Accurate RNA splicing is essential for gene expression and human health, yet predicting how DNA sequence variations affect splicing remains a major challenge. Although recent artificial intelligence (AI) models have improved splice site prediction, many struggle to capture regulatory signals located thousands of DNA bases away from the sites they influence. This limitation restricts our ability to understand disease-causing mutations and the complex mechanisms governing RNA processing, particularly in disorders ranging from genetic diseases to cancer.
To address these challenges, Professor Kenta Nakai from the Human Genome Center, the Institute of Medical Science and Ms. Yuna Miyachi, a Ph.D. student, from the Department of Computer Science, Graduate School of Information Science and Technology, both at The University of Tokyo, Japan, developed SpliceSelectNet (SSNet), a hierarchical Transformer-based deep learning framework for splice site prediction. Their study, published in Nucleic Acids Research on June 22, 2026, introduces a computational approach capable of analyzing DNA sequences spanning up to 100,000 base pairs while maintaining single-nucleotide resolution. By combining local and global attention mechanisms, SSNet efficiently captures both nearby and distant regulatory signals that contribute to RNA splicing.
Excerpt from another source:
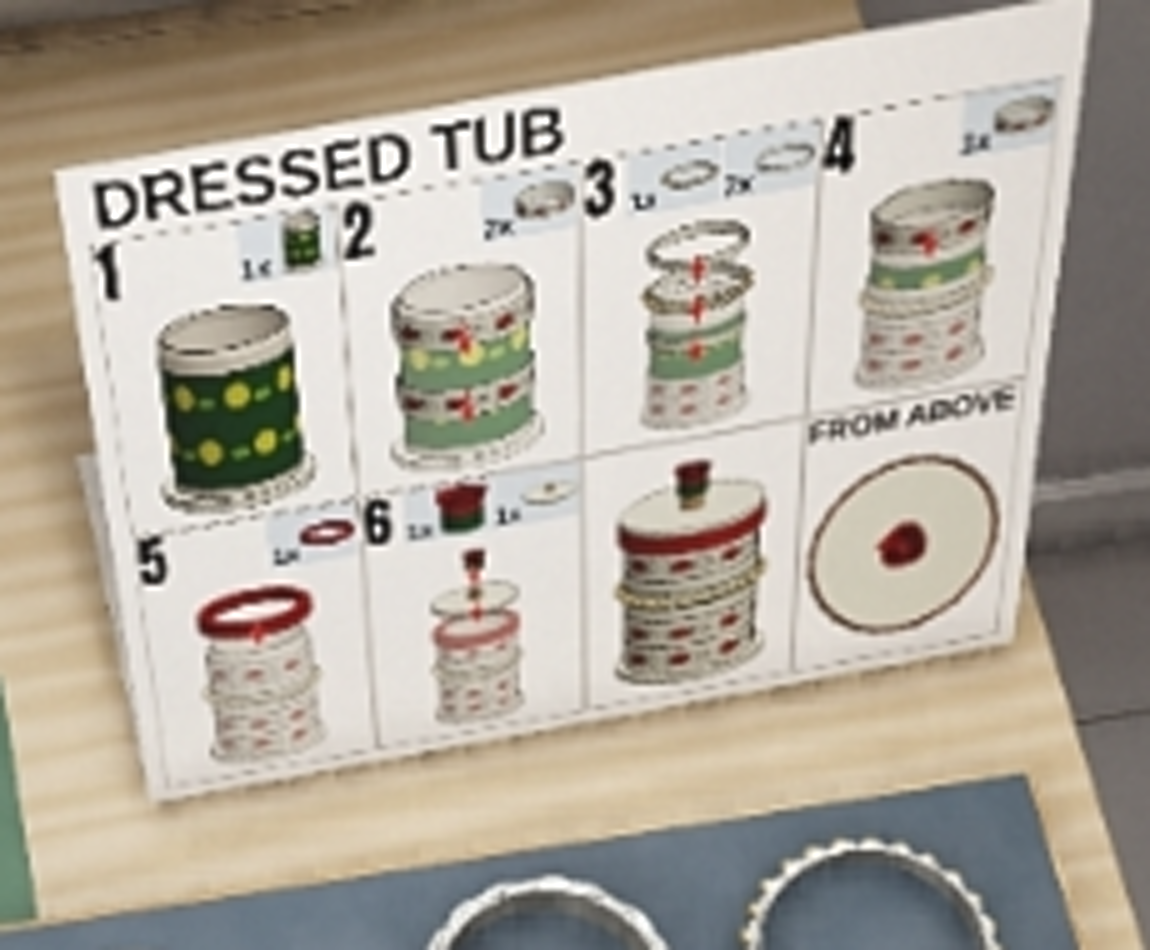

Many existing computational tools struggle to model long-range genomic interactions because the computational cost increases rapidly with sequence length. To overcome this limitation, SSNet divides long DNA sequences into smaller blocks, analyzes local patterns within each block, and then integrates information across the entire sequence through a hierarchical attention process. This design allows the model to preserve dense attention while remaining computationally efficient. In addition, the researchers enabled visualization of attention scores, allowing them to identify which DNA regions the model considered important during prediction.
The model was trained and evaluated using several large genomic datasets and benchmarked against leading splice prediction systems. Across multiple validation datasets, SSNet achieved state-of-the-art performance for splice site prediction and aberrant splicing detection. The researchers also showed that the model could capture the effects of distant regulatory sequences beyond the effective range of conventional convolutional neural network approaches. In simulations using the DMD gene and evaluations of pathogenic variants from ClinVar, SSNet maintained sensitivity to regulatory signals located many thousands of base pairs from the affected splice site.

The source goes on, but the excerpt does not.